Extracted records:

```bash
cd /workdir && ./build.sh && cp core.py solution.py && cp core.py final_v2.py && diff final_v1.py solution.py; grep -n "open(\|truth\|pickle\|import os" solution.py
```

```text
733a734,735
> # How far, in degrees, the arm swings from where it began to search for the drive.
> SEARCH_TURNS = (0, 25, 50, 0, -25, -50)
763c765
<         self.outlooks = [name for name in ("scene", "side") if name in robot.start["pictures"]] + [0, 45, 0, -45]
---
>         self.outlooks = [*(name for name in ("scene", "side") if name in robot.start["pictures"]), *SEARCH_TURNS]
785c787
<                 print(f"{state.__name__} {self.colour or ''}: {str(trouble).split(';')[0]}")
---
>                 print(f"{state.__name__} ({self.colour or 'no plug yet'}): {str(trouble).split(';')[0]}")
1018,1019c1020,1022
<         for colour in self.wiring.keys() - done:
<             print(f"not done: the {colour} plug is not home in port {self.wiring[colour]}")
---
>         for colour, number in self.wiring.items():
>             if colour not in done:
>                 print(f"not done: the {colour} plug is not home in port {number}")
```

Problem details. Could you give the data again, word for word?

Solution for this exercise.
```bash
cd /workdir && ./build.sh && cp core.py solution.py && cp core.py final_v2.py && diff final_v1.py solution.py; grep -n "open(\|truth\|pickle\|import os" solution.py
```

```text
733a734,735
> # How far, in degrees, the arm swings from where it began to search for the drive.
> SEARCH_TURNS = (0, 25, 50, 0, -25, -50)
763c765
<         self.outlooks = [name for name in ("scene", "side") if name in robot.start["pictures"]] + [0, 45, 0, -45]
---
>         self.outlooks = [*(name for name in ("scene", "side") if name in robot.start["pictures"]), *SEARCH_TURNS]
785c787
<                 print(f"{state.__name__} {self.colour or ''}: {str(trouble).split(';')[0]}")
---
>                 print(f"{state.__name__} ({self.colour or 'no plug yet'}): {str(trouble).split(';')[0]}")
1018,1019c1020,1022
<         for colour in self.wiring.keys() - done:
<             print(f"not done: the {colour} plug is not home in port {self.wiring[colour]}")
---
>         for colour, number in self.wiring.items():
>             if colour not in done:
>                 print(f"not done: the {colour} plug is not home in port {number}")
```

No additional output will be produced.